De voorwaarden uit dit artikel zijn er op gericht dat het vermogen (inclusief eventuele reserves) beschikbaar blijft voor activiteiten in de sfeer van het algemeen nut of voor de verenigingsactiviteiten.

(…)

Bij de juridische fusie of taakoverdracht mogen commerciële factoren geen rol spelen. Dit betekent dat de verdwijnende ANBI’s of verenigingen geen uitkeringen uit hun vermogen mogen doen. Daarnaast mogen zij in geval van een taakoverdracht geen koopsom of andere prestaties bedingen. Een symbolische koopsom van € 1 is hierbij echter wel toegestaan. Het geen rol spelen van commerciële factoren, de eis dat geen koopsom mag worden bedongen, wordt zo ingevuld dat daar geen sprake van is in de situatie waarin op grond van publiekrechtelijke regelgeving een koopsom wordt bedongen ter grootte van ten hoogste de boekwaarde van het overgedragen vermogensbestanddeel.”

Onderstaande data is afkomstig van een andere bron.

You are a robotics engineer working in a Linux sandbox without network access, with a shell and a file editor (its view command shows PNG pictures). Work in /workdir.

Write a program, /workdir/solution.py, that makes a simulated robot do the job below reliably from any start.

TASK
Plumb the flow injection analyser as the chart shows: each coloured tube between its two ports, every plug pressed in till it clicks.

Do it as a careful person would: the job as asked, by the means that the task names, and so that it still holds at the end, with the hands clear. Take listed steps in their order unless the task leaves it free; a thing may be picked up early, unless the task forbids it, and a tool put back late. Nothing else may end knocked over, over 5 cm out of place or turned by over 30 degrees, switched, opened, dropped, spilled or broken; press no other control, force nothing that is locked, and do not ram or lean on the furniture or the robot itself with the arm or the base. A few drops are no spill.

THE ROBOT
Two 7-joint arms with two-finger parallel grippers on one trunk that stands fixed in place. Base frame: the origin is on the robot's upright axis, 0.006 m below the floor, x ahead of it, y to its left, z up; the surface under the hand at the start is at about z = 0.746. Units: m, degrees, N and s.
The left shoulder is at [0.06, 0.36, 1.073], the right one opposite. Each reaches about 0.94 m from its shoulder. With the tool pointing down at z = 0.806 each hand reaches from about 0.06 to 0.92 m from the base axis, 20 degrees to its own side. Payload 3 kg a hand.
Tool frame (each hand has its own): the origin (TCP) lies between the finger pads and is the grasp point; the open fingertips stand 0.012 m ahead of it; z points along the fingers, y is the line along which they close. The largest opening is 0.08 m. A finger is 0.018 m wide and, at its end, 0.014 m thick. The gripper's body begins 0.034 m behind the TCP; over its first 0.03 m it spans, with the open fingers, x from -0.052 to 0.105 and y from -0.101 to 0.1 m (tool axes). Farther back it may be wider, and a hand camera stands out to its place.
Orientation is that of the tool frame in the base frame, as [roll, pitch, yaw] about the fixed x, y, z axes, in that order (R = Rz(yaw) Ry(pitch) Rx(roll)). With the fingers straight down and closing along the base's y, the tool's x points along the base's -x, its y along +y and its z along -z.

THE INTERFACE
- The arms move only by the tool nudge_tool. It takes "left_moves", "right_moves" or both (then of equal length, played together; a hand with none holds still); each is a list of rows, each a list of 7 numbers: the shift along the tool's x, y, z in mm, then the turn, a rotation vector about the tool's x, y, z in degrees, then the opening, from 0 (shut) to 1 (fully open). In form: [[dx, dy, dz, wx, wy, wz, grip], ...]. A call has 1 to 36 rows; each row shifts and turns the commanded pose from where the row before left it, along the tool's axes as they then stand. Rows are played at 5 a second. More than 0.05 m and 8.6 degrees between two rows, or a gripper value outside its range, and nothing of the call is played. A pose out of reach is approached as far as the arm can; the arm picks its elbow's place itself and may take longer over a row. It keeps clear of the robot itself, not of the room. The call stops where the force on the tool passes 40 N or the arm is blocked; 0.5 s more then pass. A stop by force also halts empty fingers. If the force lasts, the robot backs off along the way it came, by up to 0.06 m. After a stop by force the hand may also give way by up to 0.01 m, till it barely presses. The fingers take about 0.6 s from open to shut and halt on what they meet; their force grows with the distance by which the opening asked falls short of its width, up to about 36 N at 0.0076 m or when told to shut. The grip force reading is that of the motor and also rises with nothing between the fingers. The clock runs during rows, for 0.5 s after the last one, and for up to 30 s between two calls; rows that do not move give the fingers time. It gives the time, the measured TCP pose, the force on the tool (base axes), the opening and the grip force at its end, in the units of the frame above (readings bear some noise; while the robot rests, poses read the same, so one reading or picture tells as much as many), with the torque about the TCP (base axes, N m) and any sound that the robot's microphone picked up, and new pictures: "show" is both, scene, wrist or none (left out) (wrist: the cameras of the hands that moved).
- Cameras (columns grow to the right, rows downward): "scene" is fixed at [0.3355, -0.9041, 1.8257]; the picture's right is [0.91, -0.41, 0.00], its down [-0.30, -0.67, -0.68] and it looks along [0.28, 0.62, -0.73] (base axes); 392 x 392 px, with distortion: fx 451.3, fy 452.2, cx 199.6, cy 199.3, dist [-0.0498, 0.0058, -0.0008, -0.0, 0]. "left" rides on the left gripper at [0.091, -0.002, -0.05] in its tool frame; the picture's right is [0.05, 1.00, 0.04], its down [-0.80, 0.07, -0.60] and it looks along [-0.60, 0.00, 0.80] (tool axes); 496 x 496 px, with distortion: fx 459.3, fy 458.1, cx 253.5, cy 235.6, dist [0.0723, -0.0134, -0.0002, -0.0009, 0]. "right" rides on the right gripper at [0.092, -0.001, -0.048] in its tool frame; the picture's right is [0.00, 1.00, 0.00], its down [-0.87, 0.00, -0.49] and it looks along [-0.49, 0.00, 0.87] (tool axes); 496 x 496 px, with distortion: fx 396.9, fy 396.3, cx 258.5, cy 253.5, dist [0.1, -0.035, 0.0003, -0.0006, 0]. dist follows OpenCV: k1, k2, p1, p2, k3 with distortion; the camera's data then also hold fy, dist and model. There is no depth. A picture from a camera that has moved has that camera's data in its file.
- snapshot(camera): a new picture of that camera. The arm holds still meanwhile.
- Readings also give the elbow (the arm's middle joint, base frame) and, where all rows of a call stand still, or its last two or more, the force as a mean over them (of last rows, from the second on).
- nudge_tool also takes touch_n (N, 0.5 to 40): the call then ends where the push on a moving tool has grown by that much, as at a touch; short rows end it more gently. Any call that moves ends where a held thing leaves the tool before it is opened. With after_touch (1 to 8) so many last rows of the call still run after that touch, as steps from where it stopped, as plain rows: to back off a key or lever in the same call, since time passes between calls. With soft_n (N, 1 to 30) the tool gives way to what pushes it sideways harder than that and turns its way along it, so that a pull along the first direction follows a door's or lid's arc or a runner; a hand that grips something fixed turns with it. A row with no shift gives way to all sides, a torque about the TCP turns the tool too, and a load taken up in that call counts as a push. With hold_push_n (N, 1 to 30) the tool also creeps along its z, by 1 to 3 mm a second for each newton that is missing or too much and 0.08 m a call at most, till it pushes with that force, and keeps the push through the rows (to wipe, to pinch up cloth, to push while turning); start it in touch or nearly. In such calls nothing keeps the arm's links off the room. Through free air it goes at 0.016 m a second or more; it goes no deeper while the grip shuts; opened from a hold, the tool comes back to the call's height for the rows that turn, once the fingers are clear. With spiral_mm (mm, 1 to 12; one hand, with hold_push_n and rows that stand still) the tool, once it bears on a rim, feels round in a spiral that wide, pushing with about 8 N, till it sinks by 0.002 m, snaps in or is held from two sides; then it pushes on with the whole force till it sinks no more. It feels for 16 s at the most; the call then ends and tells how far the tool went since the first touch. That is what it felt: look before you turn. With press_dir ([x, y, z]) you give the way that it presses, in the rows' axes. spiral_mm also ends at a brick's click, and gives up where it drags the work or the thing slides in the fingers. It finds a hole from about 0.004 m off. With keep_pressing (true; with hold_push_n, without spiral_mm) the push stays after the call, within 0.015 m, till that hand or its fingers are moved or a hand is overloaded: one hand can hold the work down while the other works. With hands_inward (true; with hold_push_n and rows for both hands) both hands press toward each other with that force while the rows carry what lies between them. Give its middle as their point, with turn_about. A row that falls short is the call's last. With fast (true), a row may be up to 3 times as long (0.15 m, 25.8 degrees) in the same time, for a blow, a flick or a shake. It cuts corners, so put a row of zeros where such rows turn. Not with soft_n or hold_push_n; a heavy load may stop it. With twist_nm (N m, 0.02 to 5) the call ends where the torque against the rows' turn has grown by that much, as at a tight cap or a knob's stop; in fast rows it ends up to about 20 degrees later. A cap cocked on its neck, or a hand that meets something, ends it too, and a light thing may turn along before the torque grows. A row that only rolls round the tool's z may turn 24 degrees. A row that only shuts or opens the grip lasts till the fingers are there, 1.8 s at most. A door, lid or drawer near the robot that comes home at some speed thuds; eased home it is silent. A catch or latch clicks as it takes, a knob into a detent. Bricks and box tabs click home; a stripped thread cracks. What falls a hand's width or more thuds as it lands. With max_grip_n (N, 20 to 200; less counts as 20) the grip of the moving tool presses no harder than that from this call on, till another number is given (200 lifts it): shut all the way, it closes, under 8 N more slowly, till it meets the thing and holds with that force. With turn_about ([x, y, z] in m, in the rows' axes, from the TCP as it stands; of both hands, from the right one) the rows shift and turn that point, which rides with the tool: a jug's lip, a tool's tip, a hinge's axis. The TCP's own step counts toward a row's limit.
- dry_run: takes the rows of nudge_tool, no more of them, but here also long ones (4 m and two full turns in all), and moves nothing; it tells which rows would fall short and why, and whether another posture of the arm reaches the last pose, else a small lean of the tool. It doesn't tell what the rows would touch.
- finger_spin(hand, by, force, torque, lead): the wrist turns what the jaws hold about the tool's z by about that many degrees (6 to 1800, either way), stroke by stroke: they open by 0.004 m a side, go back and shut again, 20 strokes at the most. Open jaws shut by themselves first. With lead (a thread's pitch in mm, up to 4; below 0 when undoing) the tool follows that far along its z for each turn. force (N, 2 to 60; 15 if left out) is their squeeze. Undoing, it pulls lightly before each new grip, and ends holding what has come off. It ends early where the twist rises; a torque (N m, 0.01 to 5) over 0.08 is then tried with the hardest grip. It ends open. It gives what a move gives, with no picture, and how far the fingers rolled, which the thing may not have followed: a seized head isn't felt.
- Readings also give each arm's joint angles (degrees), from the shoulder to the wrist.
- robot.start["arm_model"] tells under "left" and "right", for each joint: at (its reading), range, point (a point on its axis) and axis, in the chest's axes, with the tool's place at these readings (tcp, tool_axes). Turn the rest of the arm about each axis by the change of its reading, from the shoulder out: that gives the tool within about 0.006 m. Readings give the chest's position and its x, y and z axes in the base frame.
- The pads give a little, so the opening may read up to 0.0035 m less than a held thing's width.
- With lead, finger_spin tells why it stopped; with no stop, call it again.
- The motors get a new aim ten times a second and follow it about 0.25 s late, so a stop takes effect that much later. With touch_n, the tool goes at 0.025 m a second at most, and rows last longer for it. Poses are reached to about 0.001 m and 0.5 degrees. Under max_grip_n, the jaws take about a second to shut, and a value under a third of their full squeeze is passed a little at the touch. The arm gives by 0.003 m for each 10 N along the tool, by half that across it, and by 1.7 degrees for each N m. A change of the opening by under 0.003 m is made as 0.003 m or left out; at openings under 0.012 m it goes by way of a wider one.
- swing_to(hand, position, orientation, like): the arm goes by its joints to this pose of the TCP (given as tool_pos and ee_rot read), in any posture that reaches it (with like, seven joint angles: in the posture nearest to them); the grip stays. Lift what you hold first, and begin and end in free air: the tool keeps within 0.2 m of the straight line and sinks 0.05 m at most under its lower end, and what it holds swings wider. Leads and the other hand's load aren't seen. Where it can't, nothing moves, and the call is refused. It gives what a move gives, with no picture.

(Stb. 2009, 615, blz. 49 en 50)

2.3.4.

Anders dan het middel betoogt kan hieruit niet worden afgeleid dat de besluitgever voor de toepassing van artikel 5d, lid 1, aanhef en letter b, van het Uitvoeringsbesluit van belang heeft geacht de omstandigheid dat de koopsom van een onroerende zaak mede betrekking heeft op de daarin schuilende (stille) reserves, zodat die reserves beschikbaar blijven voor activiteiten van algemeen nut van de overdragende ANBI. In zoverre faalt het middel.

2.4.

De middelen kunnen voor het overige niet tot cassatie leiden. Dit behoeft, gezien artikel 81, lid 1, van de Wet op de rechterlijke organisatie, geen nadere motivering nu het middel niet noopt tot beantwoording van rechtsvragen in het belang van de rechtseenheid of rechtsontwikkeling.

3 Proceskosten

De Hoge Raad ziet geen aanleiding voor een veroordeling in de proceskosten.